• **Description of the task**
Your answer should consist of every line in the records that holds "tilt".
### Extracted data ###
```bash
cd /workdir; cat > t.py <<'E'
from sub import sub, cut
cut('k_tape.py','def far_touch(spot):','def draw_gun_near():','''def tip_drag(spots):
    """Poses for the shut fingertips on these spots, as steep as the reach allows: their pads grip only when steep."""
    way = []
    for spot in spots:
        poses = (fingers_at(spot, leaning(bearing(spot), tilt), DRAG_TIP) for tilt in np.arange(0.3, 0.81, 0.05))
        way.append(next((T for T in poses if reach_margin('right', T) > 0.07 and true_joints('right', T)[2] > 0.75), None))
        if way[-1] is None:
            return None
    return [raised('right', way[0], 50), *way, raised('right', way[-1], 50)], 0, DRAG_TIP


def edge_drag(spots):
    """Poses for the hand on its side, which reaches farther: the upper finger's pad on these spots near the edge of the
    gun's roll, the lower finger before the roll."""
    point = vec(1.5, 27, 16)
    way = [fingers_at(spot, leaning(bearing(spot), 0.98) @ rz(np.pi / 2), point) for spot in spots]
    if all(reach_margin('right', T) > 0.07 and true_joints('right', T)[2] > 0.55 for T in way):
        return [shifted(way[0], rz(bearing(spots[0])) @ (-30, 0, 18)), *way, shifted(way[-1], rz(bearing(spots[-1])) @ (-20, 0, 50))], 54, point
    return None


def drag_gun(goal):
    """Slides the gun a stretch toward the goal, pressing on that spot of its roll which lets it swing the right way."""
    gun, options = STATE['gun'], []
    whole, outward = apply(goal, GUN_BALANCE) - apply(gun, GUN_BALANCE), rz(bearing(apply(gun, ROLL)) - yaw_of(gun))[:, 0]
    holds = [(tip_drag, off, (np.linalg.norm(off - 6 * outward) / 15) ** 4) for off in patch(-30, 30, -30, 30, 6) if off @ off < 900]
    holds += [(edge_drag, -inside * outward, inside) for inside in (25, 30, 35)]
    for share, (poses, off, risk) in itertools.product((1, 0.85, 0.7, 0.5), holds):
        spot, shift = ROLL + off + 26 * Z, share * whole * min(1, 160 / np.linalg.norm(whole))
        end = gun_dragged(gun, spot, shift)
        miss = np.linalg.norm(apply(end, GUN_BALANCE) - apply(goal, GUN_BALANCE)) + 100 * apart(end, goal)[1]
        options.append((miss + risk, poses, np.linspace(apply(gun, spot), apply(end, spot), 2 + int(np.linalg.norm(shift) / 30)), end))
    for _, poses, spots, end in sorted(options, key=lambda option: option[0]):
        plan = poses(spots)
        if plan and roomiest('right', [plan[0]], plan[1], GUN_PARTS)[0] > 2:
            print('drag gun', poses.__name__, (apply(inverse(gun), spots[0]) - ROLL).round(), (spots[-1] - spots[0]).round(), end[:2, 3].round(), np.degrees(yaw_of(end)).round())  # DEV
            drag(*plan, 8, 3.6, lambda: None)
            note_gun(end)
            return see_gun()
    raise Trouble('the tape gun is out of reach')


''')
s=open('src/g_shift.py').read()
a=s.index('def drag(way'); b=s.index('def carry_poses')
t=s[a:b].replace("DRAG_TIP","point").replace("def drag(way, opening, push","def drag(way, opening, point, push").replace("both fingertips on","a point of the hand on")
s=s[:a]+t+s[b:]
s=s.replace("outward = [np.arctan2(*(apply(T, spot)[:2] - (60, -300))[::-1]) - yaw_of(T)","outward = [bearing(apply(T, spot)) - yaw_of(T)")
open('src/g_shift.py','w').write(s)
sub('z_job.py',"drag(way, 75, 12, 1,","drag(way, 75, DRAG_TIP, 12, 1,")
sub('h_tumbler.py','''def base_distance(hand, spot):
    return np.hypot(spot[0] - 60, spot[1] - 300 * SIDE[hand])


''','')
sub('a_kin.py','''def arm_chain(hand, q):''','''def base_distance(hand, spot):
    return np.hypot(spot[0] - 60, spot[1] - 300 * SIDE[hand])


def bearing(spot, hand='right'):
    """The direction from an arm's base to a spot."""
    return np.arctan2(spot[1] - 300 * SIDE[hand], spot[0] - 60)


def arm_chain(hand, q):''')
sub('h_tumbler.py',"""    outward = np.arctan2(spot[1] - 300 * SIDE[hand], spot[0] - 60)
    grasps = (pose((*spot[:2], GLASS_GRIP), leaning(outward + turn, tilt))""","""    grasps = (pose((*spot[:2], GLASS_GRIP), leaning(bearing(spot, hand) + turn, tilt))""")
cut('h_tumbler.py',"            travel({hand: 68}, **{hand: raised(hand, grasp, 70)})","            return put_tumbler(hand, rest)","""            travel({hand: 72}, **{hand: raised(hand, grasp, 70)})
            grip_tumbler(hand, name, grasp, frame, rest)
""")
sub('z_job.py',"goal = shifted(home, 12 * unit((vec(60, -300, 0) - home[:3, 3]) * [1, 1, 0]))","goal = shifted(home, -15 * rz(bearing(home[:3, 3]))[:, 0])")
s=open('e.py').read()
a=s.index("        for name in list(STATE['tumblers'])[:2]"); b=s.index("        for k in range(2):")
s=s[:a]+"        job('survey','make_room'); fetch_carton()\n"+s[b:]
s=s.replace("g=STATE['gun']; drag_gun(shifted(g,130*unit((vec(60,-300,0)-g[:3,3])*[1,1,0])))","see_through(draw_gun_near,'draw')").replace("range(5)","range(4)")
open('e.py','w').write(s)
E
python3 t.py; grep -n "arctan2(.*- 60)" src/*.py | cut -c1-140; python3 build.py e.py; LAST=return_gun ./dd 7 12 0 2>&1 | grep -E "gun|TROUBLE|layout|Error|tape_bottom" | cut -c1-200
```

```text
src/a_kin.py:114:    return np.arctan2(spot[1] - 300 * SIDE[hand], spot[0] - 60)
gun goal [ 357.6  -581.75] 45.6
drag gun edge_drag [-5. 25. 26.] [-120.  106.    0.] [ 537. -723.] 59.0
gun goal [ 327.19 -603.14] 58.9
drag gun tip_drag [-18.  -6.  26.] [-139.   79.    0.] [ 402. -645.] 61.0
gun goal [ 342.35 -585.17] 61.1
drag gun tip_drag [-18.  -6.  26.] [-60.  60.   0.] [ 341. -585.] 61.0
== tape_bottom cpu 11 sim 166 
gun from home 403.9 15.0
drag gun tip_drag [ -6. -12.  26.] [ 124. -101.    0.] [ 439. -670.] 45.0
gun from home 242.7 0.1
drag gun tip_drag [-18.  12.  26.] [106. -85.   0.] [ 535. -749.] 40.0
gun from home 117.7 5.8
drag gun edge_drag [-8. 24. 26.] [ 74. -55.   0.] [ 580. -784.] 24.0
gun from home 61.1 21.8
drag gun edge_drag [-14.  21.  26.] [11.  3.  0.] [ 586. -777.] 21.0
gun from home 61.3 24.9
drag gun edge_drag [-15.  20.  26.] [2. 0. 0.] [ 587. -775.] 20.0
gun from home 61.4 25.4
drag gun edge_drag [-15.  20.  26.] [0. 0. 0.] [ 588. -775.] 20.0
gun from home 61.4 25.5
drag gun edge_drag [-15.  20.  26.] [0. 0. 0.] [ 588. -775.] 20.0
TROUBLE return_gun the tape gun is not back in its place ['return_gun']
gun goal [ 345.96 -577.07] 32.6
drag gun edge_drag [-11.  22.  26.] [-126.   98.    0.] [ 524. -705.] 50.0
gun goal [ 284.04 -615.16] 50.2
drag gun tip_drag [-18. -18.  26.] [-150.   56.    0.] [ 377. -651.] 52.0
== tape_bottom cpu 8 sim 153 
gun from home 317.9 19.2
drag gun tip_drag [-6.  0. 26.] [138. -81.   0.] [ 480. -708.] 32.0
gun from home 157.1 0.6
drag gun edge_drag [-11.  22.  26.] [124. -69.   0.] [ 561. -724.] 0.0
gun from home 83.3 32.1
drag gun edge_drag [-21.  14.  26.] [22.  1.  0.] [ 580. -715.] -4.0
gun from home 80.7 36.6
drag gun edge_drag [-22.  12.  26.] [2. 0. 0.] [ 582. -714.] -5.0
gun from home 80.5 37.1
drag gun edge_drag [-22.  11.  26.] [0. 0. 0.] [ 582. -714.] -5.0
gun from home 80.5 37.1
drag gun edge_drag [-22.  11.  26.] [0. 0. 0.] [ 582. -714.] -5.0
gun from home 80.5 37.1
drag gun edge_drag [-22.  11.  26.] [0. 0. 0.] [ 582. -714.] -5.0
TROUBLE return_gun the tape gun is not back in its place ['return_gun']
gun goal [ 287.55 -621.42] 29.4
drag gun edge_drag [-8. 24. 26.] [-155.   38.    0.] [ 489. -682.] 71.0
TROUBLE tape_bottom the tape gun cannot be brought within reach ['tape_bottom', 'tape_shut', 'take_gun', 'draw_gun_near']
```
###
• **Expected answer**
        poses = (fingers_at(spot, leaning(bearing(spot), tilt), DRAG_TIP) for tilt in np.arange(0.3, 0.81, 0.05))
    grasps = (pose((*spot[:2], GLASS_GRIP), leaning(outward + turn, tilt))""","""    grasps = (pose((*spot[:2], GLASS_GRIP), leaning(bearing(spot, hand) + turn, tilt))""")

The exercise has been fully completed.